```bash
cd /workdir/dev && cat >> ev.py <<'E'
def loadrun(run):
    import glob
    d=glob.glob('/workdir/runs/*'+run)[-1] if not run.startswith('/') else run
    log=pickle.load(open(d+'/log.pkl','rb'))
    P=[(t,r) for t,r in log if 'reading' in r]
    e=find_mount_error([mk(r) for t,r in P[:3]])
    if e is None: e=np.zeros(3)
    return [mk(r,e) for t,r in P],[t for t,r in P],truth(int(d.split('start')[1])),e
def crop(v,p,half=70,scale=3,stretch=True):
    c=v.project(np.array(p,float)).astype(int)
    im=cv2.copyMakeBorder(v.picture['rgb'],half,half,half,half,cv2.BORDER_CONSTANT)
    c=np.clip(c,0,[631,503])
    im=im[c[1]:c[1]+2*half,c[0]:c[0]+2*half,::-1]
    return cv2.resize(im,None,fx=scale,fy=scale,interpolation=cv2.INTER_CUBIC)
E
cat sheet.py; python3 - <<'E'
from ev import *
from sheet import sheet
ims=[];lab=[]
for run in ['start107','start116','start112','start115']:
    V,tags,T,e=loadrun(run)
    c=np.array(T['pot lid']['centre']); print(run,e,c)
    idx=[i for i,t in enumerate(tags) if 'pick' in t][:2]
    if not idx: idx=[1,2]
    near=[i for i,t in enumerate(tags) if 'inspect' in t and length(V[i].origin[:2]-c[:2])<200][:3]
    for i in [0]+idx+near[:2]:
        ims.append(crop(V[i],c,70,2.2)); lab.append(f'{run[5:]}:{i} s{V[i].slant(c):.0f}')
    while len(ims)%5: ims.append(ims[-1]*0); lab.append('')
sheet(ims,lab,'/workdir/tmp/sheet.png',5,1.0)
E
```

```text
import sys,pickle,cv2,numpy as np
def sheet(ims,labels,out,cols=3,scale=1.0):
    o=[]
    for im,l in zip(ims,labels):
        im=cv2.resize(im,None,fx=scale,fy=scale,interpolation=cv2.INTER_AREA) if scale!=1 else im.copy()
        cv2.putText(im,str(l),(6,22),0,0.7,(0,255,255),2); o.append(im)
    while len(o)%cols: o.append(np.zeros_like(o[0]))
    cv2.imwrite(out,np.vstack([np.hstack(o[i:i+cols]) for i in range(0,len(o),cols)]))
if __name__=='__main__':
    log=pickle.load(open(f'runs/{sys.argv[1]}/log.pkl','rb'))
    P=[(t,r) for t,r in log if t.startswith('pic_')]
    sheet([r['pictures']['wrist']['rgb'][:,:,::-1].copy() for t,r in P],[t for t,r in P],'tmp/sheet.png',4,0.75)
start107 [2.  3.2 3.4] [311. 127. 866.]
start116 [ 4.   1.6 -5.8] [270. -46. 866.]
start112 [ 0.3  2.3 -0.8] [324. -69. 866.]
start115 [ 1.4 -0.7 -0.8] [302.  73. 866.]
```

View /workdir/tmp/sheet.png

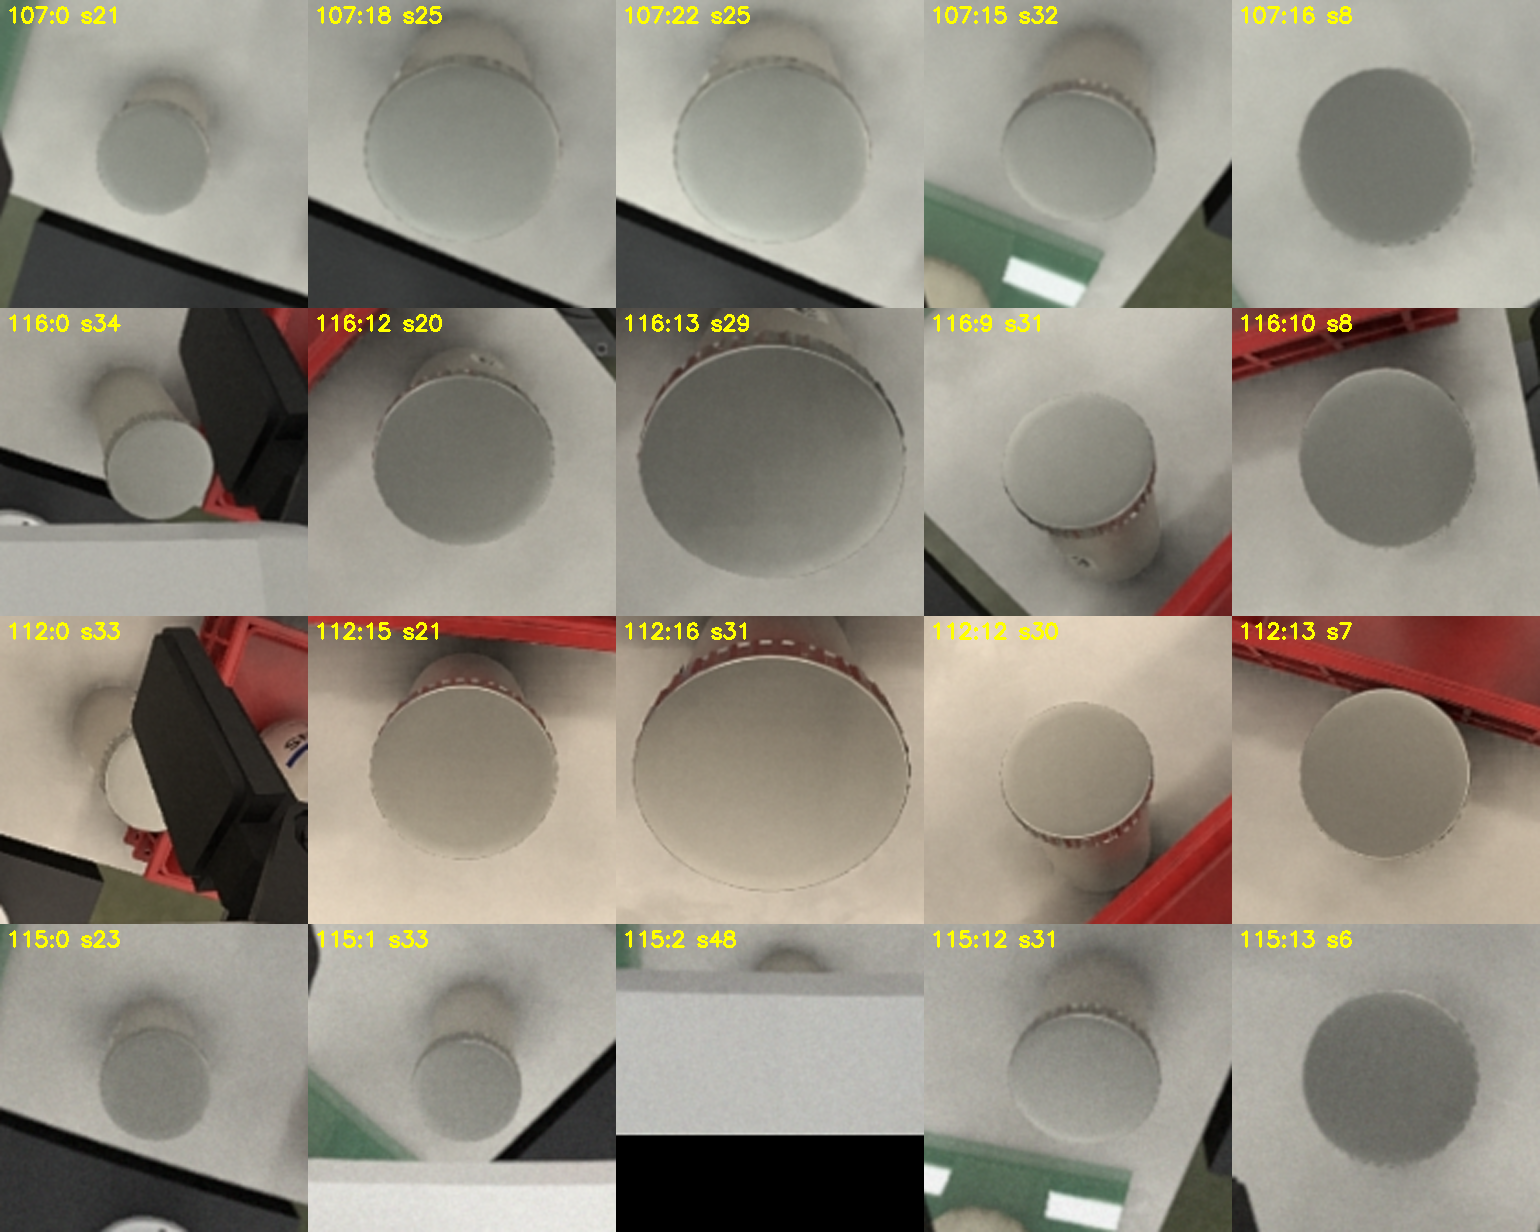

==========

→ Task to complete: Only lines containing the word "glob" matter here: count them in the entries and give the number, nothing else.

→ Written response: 2